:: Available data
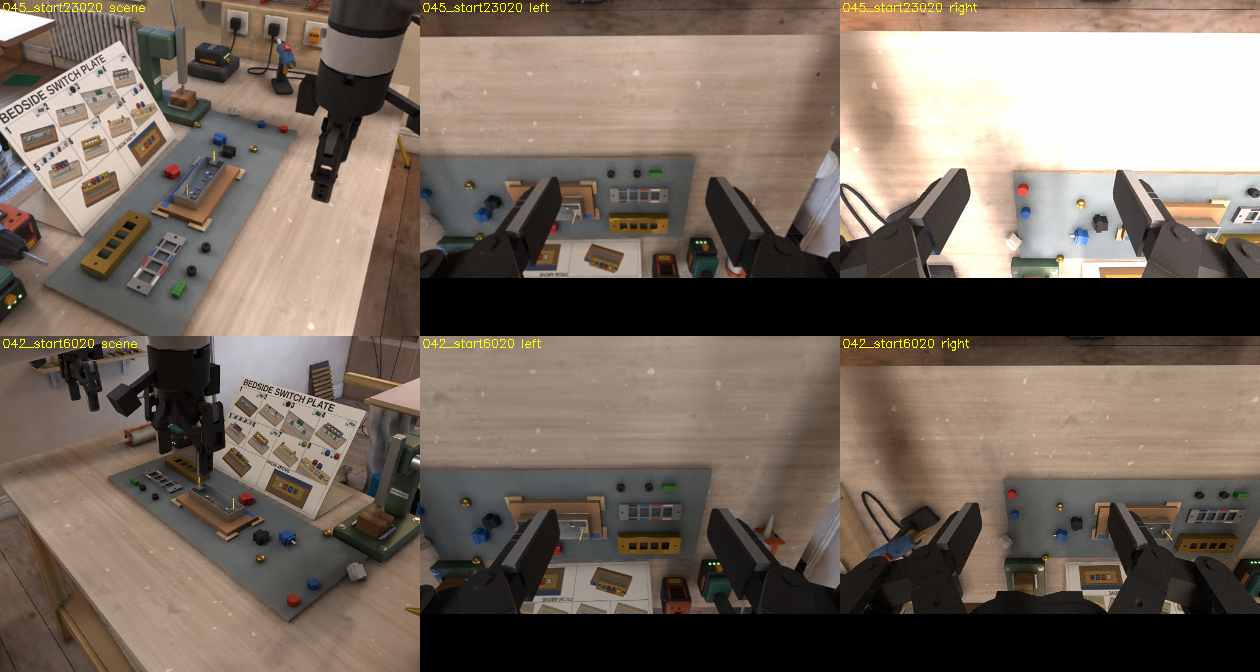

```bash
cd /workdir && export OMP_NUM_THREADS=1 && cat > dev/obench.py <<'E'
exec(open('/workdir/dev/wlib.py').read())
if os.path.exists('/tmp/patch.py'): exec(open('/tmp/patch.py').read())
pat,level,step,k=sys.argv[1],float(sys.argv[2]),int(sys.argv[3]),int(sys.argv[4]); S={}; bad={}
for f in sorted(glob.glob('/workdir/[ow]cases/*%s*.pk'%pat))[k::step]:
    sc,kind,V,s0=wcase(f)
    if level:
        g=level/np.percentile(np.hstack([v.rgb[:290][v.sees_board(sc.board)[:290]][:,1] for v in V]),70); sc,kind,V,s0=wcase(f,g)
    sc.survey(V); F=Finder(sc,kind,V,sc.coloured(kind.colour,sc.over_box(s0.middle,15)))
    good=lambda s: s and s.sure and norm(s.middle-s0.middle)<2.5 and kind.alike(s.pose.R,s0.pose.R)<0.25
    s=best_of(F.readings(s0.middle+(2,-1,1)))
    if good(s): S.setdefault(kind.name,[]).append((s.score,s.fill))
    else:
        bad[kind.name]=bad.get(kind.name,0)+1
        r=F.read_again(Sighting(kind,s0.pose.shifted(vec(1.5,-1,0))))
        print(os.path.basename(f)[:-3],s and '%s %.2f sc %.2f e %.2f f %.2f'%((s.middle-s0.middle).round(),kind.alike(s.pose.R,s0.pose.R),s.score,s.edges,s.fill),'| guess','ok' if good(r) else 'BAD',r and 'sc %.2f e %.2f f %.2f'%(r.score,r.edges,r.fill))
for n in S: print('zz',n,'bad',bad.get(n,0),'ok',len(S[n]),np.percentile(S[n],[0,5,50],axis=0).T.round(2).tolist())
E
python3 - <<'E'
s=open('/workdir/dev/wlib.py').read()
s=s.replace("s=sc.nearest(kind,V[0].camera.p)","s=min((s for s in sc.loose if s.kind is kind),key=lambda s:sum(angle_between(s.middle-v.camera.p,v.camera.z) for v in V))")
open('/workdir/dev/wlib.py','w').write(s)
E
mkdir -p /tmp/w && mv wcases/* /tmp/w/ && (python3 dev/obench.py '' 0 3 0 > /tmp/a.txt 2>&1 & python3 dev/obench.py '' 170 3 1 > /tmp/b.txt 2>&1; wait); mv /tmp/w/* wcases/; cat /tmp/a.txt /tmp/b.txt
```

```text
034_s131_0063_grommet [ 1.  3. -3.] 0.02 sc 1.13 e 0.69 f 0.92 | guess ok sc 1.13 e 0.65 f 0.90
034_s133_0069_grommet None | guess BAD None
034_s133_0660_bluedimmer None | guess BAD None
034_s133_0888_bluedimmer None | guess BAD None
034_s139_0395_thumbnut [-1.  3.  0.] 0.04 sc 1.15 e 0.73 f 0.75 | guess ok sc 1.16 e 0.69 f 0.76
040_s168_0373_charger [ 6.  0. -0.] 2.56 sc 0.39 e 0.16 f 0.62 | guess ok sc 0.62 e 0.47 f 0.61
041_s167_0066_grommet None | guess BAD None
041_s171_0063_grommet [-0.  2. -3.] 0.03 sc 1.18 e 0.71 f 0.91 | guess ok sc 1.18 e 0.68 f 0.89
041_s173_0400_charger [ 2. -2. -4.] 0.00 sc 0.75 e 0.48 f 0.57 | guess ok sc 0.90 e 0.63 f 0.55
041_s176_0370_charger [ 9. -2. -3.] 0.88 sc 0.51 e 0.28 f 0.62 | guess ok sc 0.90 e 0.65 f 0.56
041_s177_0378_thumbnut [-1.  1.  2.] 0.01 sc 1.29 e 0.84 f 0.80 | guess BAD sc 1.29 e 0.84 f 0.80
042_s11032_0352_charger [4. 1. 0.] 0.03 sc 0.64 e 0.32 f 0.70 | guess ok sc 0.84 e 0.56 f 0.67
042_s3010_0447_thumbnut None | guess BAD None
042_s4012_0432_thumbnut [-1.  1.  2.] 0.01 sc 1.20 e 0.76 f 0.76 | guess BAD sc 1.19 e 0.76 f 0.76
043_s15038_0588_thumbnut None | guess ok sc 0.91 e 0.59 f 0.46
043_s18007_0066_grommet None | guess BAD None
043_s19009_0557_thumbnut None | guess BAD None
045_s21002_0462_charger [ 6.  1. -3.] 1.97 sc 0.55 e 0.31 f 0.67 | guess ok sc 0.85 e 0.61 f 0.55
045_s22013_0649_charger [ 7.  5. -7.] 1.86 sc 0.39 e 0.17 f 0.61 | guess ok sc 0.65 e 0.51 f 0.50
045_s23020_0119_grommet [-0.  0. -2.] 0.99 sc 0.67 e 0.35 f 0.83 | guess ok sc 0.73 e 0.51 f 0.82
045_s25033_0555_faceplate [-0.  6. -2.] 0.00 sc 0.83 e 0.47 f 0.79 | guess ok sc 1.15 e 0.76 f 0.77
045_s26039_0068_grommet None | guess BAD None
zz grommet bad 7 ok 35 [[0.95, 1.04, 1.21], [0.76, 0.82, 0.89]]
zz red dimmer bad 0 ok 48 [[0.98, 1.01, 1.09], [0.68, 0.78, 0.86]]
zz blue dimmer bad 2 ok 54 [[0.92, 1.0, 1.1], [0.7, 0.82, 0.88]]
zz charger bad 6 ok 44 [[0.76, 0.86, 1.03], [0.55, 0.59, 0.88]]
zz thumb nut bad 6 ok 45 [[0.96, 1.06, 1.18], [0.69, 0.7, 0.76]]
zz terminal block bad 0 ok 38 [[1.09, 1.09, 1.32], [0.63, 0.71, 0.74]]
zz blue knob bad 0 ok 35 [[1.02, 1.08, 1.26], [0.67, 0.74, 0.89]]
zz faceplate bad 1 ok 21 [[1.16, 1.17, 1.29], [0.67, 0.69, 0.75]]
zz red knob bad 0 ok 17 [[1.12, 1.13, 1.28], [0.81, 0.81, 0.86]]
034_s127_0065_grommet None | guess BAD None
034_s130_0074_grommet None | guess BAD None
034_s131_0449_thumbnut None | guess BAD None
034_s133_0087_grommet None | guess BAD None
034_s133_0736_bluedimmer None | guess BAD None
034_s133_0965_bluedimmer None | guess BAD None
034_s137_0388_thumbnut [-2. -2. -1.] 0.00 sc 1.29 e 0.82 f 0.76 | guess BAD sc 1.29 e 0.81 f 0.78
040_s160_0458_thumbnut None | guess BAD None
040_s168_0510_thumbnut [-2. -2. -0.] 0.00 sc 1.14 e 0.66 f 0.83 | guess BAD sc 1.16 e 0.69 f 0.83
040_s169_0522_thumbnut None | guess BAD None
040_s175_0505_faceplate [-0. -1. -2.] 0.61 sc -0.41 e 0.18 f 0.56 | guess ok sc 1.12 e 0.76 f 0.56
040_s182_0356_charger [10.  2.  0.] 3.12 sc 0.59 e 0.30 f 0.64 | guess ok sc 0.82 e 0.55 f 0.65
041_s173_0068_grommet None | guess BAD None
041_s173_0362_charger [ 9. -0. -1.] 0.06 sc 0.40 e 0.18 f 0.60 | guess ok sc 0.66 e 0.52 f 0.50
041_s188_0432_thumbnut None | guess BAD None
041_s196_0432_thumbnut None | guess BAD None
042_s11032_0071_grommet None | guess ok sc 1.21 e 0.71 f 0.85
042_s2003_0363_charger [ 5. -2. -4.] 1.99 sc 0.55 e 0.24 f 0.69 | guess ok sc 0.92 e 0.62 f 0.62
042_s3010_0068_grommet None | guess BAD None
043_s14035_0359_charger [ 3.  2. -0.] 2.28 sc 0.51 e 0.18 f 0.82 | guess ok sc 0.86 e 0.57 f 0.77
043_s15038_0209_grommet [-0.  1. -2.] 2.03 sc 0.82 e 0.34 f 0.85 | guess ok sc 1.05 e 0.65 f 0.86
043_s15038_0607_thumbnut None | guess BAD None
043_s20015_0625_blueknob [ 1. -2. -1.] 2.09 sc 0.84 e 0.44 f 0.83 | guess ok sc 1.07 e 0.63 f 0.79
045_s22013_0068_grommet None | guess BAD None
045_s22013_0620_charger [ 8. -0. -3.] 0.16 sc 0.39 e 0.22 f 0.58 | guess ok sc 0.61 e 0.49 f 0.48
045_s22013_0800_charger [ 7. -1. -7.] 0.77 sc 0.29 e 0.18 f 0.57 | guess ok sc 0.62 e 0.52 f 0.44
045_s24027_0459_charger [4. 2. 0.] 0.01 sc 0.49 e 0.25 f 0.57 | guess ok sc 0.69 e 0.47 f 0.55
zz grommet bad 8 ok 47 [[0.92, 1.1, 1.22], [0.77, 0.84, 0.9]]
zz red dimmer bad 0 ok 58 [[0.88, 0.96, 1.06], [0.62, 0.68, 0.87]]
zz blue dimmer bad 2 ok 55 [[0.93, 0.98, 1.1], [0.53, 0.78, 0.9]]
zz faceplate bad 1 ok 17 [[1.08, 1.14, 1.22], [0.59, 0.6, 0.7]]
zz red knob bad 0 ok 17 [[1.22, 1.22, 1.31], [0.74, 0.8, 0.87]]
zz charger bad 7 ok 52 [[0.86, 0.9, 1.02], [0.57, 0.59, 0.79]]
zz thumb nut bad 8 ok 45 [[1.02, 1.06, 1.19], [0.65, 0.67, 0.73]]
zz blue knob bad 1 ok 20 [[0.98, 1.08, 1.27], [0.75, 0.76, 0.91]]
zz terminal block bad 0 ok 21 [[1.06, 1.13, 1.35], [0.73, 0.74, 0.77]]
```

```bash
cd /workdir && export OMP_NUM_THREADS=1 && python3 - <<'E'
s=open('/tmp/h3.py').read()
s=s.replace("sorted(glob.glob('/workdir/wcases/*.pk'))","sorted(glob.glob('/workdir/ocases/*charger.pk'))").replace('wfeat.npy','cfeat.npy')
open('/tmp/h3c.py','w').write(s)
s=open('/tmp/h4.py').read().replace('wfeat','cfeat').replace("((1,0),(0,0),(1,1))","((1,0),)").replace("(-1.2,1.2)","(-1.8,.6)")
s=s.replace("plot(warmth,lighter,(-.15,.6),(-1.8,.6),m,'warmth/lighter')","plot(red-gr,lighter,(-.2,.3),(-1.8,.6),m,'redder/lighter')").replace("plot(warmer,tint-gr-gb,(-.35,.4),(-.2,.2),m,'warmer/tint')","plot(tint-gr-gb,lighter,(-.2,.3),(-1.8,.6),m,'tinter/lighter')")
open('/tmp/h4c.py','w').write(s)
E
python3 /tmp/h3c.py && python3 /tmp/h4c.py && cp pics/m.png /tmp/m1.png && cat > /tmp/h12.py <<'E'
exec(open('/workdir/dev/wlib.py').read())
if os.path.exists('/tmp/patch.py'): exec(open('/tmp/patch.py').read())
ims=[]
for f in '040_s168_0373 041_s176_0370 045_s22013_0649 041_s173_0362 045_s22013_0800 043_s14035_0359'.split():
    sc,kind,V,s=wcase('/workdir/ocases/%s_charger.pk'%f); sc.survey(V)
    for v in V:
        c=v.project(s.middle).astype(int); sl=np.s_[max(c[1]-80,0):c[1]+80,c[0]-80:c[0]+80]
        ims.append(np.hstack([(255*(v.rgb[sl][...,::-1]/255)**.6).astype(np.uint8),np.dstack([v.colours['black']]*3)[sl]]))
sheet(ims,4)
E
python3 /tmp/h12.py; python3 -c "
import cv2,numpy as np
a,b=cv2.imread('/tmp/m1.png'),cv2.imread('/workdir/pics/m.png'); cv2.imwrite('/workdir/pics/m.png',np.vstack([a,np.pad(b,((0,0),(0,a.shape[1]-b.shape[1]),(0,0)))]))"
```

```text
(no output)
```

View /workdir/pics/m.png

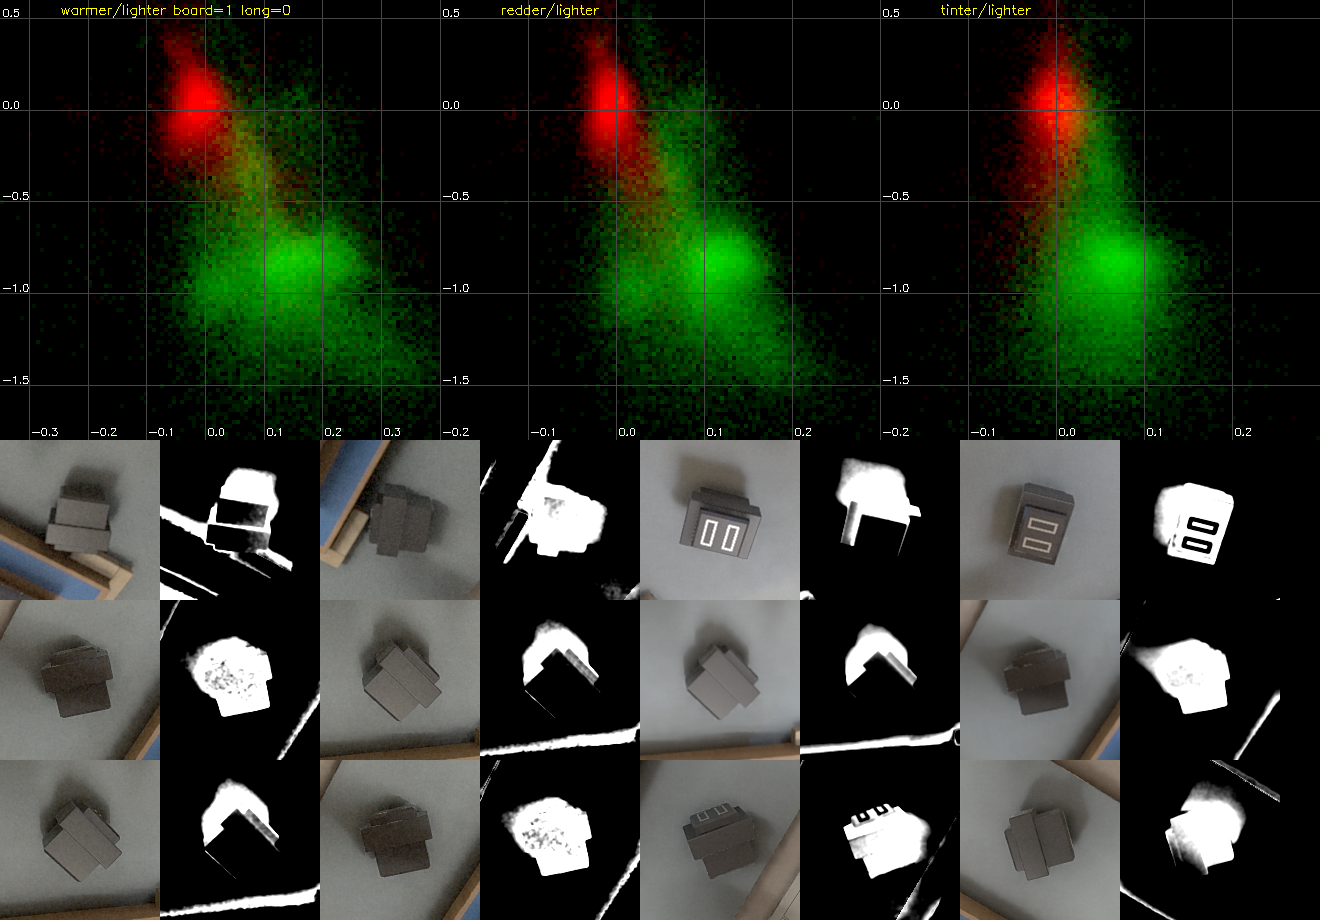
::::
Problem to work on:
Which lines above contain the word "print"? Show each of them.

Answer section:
        print(os.path.basename(f)[:-3],s and '%s %.2f sc %.2f e %.2f f %.2f'%((s.middle-s0.middle).round(),kind.alike(s.pose.R,s0.pose.R),s.score,s.edges,s.fill),'| guess','ok' if good(r) else 'BAD',r and 'sc %.2f e %.2f f %.2f'%(r.score,r.edges,r.fill))
for n in S: print('zz',n,'bad',bad.get(n,0),'ok',len(S[n]),np.percentile(S[n],[0,5,50],axis=0).T.round(2).tolist())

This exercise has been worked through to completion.